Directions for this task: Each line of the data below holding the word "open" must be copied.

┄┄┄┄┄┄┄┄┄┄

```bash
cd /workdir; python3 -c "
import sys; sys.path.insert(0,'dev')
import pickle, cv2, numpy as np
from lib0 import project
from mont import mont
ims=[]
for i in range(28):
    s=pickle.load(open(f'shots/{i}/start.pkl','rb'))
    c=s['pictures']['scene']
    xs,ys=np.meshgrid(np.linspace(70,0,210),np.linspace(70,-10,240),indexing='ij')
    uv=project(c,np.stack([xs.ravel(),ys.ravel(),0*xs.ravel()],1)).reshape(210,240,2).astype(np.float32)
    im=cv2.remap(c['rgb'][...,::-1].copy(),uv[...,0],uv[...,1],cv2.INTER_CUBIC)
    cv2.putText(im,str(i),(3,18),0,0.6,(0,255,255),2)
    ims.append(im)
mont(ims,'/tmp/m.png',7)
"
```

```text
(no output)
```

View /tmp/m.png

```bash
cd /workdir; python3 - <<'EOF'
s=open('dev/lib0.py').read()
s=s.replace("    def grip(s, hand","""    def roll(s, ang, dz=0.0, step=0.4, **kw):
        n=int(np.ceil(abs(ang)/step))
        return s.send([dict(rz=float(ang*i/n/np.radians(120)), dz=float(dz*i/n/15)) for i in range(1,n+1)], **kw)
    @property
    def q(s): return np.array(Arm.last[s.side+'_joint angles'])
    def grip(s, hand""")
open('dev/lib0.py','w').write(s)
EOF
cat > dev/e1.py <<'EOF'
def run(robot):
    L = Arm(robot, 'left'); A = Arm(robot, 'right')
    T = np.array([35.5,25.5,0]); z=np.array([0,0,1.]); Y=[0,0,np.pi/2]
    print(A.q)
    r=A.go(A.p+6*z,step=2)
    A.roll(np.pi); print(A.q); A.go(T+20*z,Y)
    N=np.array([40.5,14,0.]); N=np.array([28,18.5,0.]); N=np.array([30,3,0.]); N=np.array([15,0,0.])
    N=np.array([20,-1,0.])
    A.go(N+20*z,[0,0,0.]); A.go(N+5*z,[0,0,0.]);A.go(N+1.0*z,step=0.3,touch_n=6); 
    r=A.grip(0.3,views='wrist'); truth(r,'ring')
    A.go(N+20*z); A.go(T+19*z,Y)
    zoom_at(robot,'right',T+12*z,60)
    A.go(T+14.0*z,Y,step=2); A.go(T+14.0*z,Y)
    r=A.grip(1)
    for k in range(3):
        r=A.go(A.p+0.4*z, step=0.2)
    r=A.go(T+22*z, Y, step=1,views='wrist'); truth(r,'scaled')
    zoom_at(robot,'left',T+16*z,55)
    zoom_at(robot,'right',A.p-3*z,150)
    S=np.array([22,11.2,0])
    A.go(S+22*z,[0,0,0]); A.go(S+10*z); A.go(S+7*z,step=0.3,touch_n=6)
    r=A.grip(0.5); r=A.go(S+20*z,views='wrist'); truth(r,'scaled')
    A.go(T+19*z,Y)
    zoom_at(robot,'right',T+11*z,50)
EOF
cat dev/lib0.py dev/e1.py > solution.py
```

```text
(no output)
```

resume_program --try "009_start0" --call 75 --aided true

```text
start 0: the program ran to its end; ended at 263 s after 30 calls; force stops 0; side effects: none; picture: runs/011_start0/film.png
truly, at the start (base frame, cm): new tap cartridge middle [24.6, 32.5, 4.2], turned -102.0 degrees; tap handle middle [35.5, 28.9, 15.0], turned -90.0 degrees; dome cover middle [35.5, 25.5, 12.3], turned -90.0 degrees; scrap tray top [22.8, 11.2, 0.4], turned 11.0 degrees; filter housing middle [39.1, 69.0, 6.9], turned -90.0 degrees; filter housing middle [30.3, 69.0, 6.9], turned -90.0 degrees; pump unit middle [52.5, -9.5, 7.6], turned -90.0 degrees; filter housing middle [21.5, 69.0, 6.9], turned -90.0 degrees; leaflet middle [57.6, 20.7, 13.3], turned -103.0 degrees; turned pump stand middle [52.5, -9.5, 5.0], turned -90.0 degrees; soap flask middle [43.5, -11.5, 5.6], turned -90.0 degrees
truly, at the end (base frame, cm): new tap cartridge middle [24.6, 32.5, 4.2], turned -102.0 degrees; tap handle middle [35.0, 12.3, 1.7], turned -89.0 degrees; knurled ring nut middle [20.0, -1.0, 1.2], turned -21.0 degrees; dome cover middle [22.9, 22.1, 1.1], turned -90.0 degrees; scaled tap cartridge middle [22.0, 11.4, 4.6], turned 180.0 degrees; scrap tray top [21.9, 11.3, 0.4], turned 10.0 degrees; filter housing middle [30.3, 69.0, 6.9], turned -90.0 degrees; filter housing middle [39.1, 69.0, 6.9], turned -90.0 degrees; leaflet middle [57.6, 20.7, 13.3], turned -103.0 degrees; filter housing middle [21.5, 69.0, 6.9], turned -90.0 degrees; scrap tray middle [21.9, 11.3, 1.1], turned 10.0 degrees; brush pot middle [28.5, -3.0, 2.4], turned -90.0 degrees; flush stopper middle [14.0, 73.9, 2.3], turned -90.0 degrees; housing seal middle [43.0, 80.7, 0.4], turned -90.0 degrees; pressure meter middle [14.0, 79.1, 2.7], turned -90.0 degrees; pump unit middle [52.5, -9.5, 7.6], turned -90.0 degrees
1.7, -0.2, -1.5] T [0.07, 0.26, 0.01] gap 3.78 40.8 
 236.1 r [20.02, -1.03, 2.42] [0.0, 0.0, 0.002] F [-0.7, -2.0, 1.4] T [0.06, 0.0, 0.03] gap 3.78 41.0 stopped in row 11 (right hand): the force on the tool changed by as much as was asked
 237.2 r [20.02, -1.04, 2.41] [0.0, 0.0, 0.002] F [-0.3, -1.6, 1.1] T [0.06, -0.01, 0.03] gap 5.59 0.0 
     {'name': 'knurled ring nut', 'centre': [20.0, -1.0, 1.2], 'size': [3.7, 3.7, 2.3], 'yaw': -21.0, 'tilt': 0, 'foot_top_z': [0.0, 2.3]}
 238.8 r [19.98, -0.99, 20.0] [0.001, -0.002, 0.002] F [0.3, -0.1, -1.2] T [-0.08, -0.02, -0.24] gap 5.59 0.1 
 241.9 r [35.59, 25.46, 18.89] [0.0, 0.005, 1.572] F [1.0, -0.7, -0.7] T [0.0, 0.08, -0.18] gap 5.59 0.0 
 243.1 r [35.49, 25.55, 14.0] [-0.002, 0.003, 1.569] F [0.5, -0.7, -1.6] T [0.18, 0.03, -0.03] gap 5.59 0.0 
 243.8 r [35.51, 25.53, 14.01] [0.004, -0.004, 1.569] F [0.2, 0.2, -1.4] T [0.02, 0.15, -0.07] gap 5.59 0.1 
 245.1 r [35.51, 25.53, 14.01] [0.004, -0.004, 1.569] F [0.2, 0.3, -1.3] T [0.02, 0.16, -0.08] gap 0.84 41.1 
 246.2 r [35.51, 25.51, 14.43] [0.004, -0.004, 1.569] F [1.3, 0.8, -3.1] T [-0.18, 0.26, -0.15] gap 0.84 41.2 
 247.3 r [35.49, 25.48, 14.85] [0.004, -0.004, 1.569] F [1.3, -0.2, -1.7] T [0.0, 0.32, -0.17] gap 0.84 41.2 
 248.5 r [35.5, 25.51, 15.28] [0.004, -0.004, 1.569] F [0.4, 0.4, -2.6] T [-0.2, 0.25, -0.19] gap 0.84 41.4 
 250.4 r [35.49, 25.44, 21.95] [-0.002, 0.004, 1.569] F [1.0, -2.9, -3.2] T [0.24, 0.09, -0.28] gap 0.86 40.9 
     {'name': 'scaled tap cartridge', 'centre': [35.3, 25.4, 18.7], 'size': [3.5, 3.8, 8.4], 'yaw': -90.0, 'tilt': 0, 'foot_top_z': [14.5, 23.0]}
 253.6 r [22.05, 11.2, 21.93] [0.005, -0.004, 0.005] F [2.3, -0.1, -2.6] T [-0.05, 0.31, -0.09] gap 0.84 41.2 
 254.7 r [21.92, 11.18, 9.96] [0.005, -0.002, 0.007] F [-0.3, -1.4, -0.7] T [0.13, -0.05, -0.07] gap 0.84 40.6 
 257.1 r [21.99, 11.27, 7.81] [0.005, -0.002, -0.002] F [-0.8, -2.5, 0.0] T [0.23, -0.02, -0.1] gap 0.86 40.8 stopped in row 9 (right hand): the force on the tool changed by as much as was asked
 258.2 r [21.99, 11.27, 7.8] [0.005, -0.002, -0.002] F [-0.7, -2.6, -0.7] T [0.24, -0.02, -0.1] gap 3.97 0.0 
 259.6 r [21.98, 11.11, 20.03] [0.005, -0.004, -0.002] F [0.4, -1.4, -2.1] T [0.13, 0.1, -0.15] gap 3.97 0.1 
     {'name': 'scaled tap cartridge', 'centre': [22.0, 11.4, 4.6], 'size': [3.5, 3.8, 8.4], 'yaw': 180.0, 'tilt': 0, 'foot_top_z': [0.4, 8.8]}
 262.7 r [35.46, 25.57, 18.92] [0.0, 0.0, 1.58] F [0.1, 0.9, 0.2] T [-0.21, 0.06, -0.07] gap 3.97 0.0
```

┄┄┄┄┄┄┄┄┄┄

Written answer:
    s=pickle.load(open(f'shots/{i}/start.pkl','rb'))
s=open('dev/lib0.py').read()
open('dev/lib0.py','w').write(s)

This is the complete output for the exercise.